Торизм XVIII века, потерпевшее поражение движение, выступавшее в защиту народных привилегий, учил, что если Корона не правит народом так же, как царствует над ним, если дворянство независимо не ведет его к высоким целям, если сам народ не осознает, что он является привилегированным сословием в нации и что его представители должны составлять «сенат, поддерживаемый сочувствием миллионов», традиционные принципы Англии вырождаются в фикцию.

«Никто, — говорит Дизраэли в „Конингсби“, вновь обращаясь к критическим событиям 1834 года, — не появился ни в Парламенте, ни в университетах, ни в прессе, чтобы направить умы публики на исследование принципов и не перепутать в своих реформах испорченность практики с фундаментальными идеями. Именно этим растерянным, плохо осведомленным, утомленным, поверхностным поколением, повторяющим крики, которых оно не понимало, и уставшим от бесконечных всплесков собственного бесплодного тщеславия, было призвано управлять сэру Роберту Пилу.
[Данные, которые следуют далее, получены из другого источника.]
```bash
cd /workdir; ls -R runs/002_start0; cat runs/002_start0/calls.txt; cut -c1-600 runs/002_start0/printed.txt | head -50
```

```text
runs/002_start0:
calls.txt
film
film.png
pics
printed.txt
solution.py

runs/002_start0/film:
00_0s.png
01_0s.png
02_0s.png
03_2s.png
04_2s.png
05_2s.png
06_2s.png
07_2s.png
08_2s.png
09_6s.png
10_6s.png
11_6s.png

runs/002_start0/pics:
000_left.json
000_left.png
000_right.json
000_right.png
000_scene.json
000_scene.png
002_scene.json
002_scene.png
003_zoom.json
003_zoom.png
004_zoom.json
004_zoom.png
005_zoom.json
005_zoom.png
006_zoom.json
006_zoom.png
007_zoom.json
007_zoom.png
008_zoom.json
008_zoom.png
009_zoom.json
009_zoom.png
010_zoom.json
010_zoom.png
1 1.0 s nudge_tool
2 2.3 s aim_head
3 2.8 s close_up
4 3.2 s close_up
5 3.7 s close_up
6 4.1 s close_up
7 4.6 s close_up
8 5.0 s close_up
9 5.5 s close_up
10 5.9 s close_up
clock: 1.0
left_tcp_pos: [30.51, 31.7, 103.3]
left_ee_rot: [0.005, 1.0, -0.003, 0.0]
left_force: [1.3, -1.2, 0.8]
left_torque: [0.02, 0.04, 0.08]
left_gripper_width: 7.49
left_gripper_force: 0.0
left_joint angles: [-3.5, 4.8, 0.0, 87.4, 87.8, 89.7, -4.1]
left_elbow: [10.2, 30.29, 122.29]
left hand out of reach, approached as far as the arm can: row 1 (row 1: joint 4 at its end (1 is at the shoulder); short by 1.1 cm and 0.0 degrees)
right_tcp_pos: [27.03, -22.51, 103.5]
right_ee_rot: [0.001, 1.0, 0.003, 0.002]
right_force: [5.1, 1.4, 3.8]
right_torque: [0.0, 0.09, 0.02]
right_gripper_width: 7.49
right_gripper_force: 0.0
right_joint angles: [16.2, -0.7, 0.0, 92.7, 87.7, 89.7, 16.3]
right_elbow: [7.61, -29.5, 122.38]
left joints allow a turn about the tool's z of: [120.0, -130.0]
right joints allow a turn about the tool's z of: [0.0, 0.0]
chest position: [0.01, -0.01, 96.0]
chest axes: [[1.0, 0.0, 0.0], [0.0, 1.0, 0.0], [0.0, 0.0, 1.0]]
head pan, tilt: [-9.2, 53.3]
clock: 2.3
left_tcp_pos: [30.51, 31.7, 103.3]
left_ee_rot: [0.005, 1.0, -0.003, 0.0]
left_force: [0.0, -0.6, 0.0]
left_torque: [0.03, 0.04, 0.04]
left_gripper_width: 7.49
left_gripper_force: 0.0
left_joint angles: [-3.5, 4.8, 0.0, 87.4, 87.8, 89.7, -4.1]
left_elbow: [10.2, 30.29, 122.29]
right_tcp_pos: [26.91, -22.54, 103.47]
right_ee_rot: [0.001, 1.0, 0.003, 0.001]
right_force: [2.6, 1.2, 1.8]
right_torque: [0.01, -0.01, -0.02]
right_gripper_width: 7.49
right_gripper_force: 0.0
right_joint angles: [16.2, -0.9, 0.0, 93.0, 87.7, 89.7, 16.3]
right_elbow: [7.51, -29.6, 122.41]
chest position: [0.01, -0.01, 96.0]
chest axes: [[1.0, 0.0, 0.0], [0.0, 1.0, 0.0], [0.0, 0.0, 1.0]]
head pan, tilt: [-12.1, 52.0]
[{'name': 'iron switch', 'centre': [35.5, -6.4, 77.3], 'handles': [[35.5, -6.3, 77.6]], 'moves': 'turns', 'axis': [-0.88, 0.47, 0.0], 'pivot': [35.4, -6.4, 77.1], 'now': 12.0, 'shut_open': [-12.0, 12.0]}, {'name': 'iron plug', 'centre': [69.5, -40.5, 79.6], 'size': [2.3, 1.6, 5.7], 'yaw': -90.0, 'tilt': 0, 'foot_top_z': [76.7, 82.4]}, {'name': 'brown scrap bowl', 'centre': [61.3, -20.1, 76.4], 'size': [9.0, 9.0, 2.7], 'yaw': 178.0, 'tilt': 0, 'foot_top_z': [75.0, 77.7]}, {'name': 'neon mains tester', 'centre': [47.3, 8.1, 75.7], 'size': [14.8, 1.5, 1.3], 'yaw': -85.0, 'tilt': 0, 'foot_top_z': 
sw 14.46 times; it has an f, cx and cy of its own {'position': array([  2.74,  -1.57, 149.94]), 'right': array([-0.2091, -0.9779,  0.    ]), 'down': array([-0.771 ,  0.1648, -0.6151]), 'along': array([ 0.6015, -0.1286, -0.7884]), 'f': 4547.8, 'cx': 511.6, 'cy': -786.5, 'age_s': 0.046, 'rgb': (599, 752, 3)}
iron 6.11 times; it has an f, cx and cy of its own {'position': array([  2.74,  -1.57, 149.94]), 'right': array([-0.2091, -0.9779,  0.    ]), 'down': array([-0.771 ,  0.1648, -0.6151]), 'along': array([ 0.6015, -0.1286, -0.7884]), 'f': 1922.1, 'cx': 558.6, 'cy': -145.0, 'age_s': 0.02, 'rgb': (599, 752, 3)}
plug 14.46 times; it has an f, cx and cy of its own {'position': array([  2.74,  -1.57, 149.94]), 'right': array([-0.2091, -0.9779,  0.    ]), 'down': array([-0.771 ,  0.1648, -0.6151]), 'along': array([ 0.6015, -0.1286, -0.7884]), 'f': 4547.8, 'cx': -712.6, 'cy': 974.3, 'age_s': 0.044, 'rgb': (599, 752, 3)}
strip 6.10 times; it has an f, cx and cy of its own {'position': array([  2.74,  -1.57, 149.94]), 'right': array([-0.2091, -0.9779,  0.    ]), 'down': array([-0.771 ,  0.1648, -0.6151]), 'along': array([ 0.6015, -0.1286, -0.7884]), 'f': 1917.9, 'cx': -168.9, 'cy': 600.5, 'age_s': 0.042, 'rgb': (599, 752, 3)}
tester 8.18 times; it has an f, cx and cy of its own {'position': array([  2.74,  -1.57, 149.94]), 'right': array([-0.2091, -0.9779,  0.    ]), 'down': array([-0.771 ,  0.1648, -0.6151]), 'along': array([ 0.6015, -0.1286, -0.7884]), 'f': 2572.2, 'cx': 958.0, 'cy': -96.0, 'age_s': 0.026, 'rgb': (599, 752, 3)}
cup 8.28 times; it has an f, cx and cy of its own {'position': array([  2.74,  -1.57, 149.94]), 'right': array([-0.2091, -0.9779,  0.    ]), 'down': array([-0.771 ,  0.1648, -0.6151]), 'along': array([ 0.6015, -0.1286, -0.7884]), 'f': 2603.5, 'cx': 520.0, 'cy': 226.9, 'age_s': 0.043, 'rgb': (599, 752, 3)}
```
Именно из такого материала — обильного по количеству, но крайне скудного во всех духовных качествах, при большом числе лиц с большими земельными угодьями, укутанных по самые уши, но без знаний, гения, мысли, правды или веры — сэр Роберт Пил должен был сформировать „великую консервативную партию на широкой основе...“» Даже прямодушие сэра Роберта и его главенство над Парламентом не смогли обеспечить прочность правительства. По всеобщему согласию, включая его собственное признание, он разрушил великую партию в стране, где крупные партии служат главным залогом надлежащего представительства политических взглядов и где в рамках системы они остаются главным средством предотвращения общественной коррупции.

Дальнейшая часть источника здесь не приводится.